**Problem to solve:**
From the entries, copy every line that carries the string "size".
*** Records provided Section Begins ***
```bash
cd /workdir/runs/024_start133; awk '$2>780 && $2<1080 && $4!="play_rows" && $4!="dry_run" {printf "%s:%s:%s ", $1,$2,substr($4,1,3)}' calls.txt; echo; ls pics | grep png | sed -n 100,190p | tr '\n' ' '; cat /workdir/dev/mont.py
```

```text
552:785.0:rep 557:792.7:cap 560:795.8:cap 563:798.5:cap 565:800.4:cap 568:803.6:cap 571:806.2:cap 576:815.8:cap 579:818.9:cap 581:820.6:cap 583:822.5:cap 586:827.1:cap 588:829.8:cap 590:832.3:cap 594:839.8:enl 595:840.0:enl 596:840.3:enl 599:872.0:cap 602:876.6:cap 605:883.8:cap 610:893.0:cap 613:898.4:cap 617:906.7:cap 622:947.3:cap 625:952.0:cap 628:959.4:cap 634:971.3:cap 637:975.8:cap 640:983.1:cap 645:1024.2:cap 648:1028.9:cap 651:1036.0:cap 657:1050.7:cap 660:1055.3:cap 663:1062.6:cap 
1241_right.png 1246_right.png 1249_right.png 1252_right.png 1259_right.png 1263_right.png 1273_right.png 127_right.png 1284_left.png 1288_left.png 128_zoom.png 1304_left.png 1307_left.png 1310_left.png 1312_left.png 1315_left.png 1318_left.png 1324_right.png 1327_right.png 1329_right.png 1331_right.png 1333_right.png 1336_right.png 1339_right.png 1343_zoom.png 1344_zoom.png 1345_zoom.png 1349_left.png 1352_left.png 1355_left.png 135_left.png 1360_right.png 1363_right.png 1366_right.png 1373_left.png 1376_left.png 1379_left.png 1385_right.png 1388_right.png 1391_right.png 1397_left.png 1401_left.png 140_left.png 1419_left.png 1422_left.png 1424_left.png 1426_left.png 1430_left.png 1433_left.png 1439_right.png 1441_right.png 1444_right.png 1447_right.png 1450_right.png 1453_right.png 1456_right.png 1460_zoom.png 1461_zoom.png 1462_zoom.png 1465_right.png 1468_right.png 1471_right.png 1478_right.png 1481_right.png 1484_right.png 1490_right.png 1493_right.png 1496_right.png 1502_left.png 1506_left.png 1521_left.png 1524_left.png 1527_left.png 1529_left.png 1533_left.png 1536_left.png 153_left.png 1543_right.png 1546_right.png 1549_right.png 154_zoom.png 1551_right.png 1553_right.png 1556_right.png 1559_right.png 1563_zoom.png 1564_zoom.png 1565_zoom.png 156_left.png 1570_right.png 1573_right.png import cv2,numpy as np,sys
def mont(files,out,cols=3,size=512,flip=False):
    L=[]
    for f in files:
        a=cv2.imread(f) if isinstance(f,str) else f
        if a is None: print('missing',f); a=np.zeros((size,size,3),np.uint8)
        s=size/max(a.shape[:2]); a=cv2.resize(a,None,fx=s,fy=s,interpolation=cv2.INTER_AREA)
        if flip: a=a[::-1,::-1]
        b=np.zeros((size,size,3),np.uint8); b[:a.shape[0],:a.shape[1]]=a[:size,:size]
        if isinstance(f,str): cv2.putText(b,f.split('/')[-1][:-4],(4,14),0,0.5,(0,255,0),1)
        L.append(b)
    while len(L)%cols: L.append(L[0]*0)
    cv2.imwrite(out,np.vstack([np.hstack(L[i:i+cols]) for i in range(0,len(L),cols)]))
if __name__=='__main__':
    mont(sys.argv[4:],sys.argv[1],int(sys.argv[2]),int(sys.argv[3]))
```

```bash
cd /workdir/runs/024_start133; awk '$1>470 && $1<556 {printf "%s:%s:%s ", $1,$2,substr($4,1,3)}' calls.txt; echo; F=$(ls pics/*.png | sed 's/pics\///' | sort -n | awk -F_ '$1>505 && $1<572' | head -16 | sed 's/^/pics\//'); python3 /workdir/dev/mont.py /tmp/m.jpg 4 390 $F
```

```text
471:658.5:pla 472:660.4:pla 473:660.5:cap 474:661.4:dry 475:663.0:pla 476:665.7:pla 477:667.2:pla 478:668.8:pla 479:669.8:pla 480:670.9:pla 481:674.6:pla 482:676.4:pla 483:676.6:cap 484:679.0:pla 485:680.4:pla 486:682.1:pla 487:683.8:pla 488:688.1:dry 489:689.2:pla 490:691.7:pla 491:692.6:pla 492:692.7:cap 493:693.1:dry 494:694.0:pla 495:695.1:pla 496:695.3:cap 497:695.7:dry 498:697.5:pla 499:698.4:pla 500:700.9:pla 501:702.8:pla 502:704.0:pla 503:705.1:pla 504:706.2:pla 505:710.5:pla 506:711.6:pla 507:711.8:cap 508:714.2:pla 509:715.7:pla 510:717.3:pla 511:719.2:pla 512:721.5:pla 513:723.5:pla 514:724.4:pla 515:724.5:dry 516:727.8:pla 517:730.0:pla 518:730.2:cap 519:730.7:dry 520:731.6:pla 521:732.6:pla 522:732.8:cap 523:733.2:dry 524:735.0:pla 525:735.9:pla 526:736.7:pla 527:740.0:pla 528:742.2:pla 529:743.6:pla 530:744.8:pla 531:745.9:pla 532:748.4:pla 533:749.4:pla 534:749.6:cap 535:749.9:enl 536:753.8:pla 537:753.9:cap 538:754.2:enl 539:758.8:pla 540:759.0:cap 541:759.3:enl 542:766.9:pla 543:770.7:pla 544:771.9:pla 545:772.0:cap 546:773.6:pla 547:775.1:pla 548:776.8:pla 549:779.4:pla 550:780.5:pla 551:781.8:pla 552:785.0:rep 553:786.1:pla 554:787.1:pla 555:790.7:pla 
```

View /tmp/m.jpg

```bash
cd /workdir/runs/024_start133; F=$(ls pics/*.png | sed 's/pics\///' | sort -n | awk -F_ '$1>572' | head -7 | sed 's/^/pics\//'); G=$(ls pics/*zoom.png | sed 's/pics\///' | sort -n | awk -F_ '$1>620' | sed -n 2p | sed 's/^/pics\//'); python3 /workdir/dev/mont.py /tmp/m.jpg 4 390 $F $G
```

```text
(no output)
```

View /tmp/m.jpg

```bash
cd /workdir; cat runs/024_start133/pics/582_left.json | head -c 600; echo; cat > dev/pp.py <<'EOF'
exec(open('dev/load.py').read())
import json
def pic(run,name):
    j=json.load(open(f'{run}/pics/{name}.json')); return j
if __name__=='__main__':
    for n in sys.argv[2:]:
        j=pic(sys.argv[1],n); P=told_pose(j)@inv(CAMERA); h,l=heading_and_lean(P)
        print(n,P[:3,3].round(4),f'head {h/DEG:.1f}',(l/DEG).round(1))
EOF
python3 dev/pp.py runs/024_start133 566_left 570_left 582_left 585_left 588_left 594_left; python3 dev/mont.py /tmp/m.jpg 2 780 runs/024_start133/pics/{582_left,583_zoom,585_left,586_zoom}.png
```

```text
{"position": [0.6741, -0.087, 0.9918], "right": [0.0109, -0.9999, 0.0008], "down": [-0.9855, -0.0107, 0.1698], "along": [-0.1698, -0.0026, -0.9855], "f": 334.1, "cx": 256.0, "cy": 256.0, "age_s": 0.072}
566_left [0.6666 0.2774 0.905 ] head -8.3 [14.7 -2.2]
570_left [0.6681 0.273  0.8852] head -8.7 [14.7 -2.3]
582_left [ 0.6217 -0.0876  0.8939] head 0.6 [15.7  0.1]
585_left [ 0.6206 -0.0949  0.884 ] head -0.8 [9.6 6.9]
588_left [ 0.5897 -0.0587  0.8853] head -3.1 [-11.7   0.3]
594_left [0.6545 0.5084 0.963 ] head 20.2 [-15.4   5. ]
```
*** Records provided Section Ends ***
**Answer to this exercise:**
def mont(files,out,cols=3,size=512,flip=False):
        if a is None: print('missing',f); a=np.zeros((size,size,3),np.uint8)
        s=size/max(a.shape[:2]); a=cv2.resize(a,None,fx=s,fy=s,interpolation=cv2.INTER_AREA)
        b=np.zeros((size,size,3),np.uint8); b[:a.shape[0],:a.shape[1]]=a[:size,:size]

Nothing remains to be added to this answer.